Uno a cui piace fare la bella vita quando pagano gli altri, uno a cui piace frequentare bei ristoranti, magari anche stellati, dove gli chef si sono fatti un mazzo così per arrivare dove sono arrivati, e lei magari gli mangia nel piatto quella roba lì senza neppure immaginare la fatica che c’è dietro. Uno che svacanzeggia nei posti più belli del mondo e non ricorda dove è stato, parliamo di Anguilla, St. Barth e roba del genere, mica Pescasseroli. Uno che poi, quando gli dicono che qualcuno ha pagato per lui, imbastisce quel bricolage collettivo secondo cui c’è il tipo che anticipa i soldi del viaggio per tutti e un altro (lei?) che invece compra le cartoline-ricordo da mandare in Italia. E poi alla fine «si fa il conguaglio». Uno che, visto che è semplicemente il Presidente della Regione Lombardia, oppone alla stampa che lo incalza il suo disordine personale: le ricevute le ho buttate, del resto erano questioni personali che non riguardavano la Regione.
Tu chiamale, se vuoi, vacanze di gruppo. Il Giglio che è in Lei ci rammenta spesso che qui di penale non c’è nulla. È un aspetto importante, molto importante, che non sottovalutiamo. Ne saremmo quasi fieri per Lei, se non fosse che la politica – almeno quella che abbiamo studiato (e molto amato) sui sacri testi – di giudiziario ha sempre avuto poco o niente. I destini degli uomini politici non venivano decisi dai delitti e dalle pene ma, eventualmente e quando magari capitava, dagli «scandali». Solo questi maledetti tempi moderni hanno imbastardito il tutto, mettendo al centro del mondo – flagello dei flagelli – l’avviso di garanzia. Un provvedimento che nell’intento del legislatore era, appunto, a garanzia della persona su cui s’erano aperte le indagini. A noi non piace l’idea che debba arrivare «l’avviso» per spazzarla via. No.
A noi piace ancora pensare che i comportamenti privati, e non le carte di un magistrato, possano decidere del destino delle persone che hanno un ruolo politico, soprattutto se virano al molto discutibile. E i suoi atti privati, caro Governatore, dispiace dirlo, ma virano al «moltissimo discutibile».
Altra questione non marginalissima, la scelta degli amici.
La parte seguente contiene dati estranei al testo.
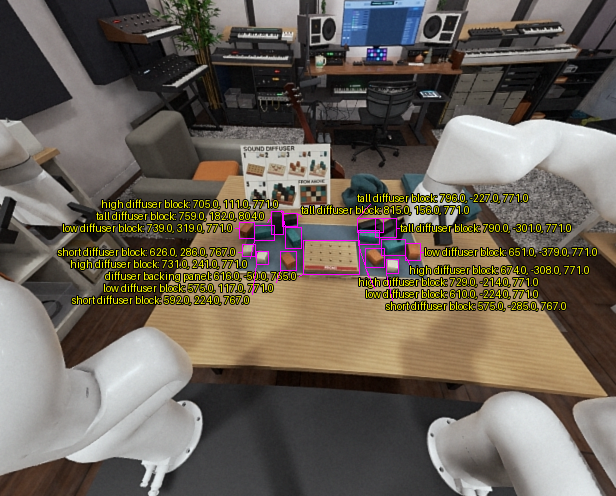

Il Giglio che è in Lei ci racconta che anche Gesù ha sbagliato nel scegliersi qualche compagnia e così difenderebbe il titolo a circondarsi di tipetti poco raccomandabili. Ma con tutto il rispetto, caro Governatore, qui ci interessa assai poco dell’Altissimo e molto invece del bassissimo che le vediamo intorno. Con grave ritardo sulla tabella di marcia dei sentimenti, ha riconosciuto in Simone un suo caro amico da quarant’anni. Ci sono volute una letterina affettuosa, a Lei rivolta, e un paio di interviste (molto poco eleganti) della moglie perché Lei se ne ricordasse.
Nella risposta che ha affidato a Tempi online, ci chiede anche di non fermarci al narcisismo, ai colori improbabili delle giacche, insomma all’eccedente rispetto alla concretezza dei fatti. Chiediamo anche a Lei di non abusare del nostro pur modesto senso delle cose: le sembra possibile ridurre tutto quello che sta capitando a una questione di giacche sgargianti o di camicie a fiori?
Caro Governatore, la parola le spiacerà ma va pronunciata: etica. Anzi, con la maiuscola: Etica. È quell’insieme di eleganza (interiore) e di principi che formano una coscienza. E se di un uomo pubblico, una coscienza che deve rispondere ai cittadini. Si faccia un esamino di coscienza, può essere che anche il Giglio che è in Lei provi un po’ di imbarazzo.